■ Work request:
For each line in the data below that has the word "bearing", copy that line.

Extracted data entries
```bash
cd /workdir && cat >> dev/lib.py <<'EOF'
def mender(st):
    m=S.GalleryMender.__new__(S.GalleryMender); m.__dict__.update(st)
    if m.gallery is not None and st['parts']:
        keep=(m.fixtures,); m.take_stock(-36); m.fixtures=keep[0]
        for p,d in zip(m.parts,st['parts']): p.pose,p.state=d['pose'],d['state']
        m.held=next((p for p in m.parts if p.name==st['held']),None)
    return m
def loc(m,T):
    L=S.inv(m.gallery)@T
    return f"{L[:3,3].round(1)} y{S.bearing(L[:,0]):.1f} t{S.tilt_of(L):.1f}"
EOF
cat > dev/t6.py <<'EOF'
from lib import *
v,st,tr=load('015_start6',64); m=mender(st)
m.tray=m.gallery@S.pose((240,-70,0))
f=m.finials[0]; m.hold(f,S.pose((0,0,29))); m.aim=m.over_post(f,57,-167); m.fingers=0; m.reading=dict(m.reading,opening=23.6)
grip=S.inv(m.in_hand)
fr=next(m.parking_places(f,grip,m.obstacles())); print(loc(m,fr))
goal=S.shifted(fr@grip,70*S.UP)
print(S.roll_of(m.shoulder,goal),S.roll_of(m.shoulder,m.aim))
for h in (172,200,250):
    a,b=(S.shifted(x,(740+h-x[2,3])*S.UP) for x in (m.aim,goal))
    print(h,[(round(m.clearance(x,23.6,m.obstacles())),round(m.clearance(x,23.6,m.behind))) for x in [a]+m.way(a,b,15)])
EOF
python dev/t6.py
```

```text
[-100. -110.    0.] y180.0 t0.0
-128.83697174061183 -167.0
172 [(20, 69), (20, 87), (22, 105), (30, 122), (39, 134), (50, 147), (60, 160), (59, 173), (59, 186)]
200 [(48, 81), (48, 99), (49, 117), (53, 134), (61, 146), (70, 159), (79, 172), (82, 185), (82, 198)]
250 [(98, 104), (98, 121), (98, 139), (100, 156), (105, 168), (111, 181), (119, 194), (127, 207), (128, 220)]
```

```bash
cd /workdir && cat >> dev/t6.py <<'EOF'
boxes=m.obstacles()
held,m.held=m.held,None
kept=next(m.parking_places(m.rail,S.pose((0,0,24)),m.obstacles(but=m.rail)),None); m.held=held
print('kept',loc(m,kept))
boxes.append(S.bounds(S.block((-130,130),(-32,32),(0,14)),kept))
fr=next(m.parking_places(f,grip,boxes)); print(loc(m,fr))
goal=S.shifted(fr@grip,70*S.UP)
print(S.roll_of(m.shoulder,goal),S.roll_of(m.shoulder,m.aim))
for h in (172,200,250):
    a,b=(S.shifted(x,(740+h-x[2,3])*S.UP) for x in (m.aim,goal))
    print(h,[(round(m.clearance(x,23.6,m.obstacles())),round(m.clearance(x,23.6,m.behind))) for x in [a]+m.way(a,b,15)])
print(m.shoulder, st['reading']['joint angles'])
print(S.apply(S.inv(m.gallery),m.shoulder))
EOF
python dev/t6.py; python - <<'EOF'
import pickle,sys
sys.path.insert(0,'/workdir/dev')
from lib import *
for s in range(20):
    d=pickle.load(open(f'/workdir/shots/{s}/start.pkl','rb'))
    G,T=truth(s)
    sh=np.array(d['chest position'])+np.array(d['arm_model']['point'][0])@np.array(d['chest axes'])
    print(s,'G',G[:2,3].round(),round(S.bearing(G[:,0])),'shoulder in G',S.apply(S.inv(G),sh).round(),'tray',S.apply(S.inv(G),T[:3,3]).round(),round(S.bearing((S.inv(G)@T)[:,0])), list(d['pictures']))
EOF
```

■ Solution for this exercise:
    return f"{L[:3,3].round(1)} y{S.bearing(L[:,0]):.1f} t{S.tilt_of(L):.1f}"
    print(s,'G',G[:2,3].round(),round(S.bearing(G[:,0])),'shoulder in G',S.apply(S.inv(G),sh).round(),'tray',S.apply(S.inv(G),T[:3,3]).round(),round(S.bearing((S.inv(G)@T)[:,0])), list(d['pictures']))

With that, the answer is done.